The monastery was founded by and takes its name from Arkadii, who founded it in 1153 prior to his being elected bishop of Novgorod (1156–1165). He initially built a wooden church to the Assumption. This church was subsequently rebuilt in stone in 1188 by Simeon Dibakevits and was consecrated by Archbishop Gavriil (1186–1192) the following year. Other boyars, including several posadniks, helped add to the monastery over the centuries. In 1206, Posadnik Tverdislav Mikhailovich built the Church of Simeon Stylites over the gates of the monastery; in 1395, Isaak Onkifov had the Church of St.

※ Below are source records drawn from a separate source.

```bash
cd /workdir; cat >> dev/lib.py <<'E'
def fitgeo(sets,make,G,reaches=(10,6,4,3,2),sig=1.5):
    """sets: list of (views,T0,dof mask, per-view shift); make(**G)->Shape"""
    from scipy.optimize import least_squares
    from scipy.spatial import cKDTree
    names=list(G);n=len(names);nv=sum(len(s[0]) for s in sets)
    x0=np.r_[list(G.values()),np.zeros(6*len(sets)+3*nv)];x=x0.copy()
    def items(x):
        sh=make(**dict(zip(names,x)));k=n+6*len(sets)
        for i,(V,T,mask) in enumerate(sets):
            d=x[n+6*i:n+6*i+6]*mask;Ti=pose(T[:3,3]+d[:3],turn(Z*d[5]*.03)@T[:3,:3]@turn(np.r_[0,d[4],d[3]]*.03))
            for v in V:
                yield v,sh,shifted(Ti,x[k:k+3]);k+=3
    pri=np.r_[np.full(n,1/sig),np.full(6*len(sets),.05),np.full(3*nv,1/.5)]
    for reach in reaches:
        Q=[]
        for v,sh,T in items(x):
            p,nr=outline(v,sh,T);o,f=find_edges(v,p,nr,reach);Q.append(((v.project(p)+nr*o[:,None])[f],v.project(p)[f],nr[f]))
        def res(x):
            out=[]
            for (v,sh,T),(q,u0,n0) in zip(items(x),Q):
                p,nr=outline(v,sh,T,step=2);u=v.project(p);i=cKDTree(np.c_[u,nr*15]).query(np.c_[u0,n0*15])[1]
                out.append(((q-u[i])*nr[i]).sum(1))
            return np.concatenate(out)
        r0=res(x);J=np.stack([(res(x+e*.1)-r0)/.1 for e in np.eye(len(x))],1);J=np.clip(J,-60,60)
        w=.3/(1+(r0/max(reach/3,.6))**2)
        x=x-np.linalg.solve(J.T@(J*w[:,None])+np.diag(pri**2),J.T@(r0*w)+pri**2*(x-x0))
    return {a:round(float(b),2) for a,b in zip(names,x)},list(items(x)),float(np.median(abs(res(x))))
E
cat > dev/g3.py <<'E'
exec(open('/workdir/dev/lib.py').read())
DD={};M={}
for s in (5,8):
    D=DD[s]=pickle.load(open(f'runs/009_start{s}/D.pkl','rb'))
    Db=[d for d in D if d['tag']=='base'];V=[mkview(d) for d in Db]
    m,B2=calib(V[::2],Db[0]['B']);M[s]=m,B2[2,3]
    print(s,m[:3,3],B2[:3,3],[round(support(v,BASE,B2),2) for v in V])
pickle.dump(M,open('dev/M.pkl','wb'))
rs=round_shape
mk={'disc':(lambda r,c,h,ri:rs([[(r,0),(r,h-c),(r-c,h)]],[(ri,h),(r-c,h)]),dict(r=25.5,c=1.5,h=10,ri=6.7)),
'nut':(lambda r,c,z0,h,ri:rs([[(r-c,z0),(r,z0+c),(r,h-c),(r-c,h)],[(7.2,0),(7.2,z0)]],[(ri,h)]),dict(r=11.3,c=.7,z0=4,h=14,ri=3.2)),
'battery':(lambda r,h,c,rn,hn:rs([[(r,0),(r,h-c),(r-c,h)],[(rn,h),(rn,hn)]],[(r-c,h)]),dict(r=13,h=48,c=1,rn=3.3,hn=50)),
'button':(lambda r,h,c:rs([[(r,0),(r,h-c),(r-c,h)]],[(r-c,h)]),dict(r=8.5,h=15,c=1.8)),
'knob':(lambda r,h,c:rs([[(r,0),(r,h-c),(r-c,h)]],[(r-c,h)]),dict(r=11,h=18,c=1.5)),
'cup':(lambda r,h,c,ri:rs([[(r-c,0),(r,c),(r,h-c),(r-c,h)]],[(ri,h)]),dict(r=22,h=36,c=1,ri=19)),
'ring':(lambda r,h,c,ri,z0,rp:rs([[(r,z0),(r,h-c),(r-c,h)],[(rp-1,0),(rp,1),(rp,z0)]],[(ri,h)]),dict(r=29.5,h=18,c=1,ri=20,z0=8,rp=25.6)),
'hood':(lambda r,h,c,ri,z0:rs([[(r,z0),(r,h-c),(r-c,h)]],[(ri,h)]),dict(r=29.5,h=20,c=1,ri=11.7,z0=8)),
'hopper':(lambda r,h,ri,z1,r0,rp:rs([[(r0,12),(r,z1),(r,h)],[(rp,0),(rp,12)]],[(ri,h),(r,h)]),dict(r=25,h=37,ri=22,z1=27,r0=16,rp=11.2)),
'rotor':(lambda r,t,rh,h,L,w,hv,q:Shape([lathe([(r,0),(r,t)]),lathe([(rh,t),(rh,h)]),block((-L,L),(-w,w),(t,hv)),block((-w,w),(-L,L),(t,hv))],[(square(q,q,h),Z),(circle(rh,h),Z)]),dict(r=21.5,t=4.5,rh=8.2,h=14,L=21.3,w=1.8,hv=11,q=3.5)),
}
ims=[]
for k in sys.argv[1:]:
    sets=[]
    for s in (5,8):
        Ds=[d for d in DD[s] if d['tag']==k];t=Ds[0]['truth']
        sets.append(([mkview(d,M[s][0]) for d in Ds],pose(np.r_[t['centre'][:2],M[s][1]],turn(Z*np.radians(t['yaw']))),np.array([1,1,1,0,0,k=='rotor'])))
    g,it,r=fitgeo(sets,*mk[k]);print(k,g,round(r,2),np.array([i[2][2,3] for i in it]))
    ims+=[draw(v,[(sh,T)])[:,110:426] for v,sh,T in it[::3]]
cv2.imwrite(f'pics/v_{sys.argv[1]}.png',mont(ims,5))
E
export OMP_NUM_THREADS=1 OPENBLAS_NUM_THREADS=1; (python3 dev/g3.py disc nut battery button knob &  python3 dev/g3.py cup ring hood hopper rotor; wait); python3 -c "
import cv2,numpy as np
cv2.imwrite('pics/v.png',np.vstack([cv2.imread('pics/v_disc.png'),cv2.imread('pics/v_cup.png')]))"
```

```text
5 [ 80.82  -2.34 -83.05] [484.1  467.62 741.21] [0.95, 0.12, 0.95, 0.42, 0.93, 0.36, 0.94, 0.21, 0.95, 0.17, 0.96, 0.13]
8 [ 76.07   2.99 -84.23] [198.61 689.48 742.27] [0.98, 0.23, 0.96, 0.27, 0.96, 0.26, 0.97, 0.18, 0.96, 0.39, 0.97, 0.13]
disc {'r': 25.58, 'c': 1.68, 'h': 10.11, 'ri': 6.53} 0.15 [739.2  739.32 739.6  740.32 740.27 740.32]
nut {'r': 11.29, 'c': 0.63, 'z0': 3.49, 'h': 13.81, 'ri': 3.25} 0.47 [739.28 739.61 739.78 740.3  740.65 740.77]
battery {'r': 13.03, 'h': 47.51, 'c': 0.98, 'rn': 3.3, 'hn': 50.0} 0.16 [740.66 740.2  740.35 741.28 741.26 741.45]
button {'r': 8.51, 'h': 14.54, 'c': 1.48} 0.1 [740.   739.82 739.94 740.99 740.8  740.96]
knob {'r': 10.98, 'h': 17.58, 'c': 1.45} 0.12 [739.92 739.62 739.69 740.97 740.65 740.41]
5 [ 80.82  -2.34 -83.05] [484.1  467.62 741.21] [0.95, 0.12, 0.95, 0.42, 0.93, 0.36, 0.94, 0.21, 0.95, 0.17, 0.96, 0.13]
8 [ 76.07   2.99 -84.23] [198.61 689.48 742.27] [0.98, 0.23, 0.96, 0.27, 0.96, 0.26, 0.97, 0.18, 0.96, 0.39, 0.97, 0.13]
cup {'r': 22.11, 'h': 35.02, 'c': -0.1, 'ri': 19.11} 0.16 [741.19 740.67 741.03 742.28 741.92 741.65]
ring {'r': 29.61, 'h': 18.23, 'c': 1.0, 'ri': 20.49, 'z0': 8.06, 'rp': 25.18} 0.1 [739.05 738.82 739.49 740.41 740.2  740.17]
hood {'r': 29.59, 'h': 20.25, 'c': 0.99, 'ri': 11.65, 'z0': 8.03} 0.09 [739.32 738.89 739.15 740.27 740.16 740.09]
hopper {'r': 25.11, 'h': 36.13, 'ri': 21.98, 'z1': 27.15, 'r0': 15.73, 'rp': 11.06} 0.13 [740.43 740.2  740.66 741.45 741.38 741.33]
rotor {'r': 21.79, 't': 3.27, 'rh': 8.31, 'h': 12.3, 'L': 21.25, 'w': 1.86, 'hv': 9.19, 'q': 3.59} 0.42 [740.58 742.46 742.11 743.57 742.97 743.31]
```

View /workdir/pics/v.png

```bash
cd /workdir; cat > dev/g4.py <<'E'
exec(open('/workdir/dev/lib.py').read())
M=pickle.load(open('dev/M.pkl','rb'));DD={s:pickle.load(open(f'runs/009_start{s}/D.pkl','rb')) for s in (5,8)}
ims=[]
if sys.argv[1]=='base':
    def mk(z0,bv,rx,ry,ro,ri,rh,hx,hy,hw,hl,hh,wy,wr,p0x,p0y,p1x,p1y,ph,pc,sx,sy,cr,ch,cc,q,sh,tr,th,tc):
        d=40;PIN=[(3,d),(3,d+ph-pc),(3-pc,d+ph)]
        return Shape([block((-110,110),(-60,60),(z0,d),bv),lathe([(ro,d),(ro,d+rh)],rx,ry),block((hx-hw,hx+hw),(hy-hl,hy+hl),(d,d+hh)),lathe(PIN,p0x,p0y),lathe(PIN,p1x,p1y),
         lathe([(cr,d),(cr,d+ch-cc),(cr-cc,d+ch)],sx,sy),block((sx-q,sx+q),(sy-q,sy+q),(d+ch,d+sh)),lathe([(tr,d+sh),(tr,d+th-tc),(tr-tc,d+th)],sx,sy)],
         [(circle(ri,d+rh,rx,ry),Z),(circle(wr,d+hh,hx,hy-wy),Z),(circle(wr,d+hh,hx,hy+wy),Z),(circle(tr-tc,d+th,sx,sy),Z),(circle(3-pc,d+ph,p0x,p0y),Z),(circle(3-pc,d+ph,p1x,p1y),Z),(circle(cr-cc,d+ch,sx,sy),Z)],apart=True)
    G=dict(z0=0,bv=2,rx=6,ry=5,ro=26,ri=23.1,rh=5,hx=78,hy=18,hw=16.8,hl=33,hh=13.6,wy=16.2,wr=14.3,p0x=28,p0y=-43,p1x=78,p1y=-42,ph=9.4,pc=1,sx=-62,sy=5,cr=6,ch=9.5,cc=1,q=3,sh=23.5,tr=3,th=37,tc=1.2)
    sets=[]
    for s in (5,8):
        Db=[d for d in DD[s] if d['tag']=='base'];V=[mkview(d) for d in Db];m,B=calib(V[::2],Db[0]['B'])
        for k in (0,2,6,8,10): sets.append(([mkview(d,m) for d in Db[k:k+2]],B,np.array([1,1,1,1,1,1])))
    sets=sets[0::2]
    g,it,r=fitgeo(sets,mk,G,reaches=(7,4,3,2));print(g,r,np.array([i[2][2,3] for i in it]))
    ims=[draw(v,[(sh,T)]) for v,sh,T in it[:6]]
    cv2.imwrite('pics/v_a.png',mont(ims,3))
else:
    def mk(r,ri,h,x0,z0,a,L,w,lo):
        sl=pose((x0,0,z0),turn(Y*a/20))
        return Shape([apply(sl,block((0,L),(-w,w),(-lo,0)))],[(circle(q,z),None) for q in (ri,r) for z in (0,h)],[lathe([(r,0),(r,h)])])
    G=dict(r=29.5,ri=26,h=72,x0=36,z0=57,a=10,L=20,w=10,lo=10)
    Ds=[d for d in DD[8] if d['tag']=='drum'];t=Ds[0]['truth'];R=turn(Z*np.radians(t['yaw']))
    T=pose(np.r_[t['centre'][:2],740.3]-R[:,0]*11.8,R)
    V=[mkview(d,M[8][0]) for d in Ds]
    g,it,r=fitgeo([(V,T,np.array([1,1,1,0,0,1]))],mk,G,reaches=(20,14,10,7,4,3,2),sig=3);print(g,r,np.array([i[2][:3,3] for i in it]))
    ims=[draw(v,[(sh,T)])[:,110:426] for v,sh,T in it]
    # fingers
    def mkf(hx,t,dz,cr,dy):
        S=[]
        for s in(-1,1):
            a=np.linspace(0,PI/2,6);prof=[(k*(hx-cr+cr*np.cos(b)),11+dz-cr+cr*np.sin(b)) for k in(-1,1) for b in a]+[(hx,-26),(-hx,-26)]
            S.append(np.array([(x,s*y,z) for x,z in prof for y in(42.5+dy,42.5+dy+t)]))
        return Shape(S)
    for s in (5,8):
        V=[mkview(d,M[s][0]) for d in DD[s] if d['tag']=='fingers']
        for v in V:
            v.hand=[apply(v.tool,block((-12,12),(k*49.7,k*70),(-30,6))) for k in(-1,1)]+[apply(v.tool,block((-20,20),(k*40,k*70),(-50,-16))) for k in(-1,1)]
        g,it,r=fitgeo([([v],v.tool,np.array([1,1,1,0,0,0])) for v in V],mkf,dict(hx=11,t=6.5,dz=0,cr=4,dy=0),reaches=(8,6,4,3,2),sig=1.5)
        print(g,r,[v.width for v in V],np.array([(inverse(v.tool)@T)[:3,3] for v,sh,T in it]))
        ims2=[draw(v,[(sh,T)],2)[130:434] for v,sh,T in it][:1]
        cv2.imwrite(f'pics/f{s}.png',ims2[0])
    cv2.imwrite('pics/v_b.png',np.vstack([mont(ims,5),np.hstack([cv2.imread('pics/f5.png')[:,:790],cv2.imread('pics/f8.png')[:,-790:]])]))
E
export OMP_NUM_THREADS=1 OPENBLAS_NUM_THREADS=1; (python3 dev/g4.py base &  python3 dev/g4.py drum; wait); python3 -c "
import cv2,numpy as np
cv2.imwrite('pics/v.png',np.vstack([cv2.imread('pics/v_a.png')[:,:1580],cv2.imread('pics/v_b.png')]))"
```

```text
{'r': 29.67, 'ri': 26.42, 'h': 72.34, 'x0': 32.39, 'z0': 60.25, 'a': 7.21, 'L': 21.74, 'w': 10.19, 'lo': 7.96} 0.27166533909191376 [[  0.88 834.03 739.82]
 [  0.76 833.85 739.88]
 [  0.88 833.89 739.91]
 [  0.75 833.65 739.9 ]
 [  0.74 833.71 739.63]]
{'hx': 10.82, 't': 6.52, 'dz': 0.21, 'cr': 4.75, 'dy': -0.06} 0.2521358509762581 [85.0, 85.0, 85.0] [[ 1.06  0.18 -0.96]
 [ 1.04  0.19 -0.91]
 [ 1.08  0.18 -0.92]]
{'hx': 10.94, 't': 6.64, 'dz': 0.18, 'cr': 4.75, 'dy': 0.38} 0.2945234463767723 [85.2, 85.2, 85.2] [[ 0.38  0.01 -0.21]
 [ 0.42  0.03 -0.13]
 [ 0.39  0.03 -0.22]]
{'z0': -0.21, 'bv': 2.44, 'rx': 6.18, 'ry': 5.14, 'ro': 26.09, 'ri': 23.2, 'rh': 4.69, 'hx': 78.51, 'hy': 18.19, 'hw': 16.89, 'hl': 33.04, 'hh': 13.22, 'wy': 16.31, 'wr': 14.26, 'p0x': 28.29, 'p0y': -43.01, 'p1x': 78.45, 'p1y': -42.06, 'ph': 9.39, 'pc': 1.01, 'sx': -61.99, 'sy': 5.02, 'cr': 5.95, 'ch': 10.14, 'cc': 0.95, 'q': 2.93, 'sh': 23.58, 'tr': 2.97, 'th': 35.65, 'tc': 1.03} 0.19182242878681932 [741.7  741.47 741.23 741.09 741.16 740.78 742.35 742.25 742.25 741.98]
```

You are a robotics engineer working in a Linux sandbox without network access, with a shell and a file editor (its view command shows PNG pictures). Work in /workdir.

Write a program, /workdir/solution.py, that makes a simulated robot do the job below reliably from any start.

Michael the Archangel rebuilt in stone; it was overhauled in 1407 by Posadnik Yuri Dmitrievich and his cousin Yakov.

In addition to patronizing the monastery, at least two posadniks, in fact a father and son, became monks there: in 1206, Posadnik Mikhailko was shorn in the schema, the highest level of Eastern Christian monasticism, in the Arkazhsky Monastery and died there, having taken the monastic name Mitrofan. In 1222, his son Tverdislav was also shorn a monk in the monastery after he had taken ill.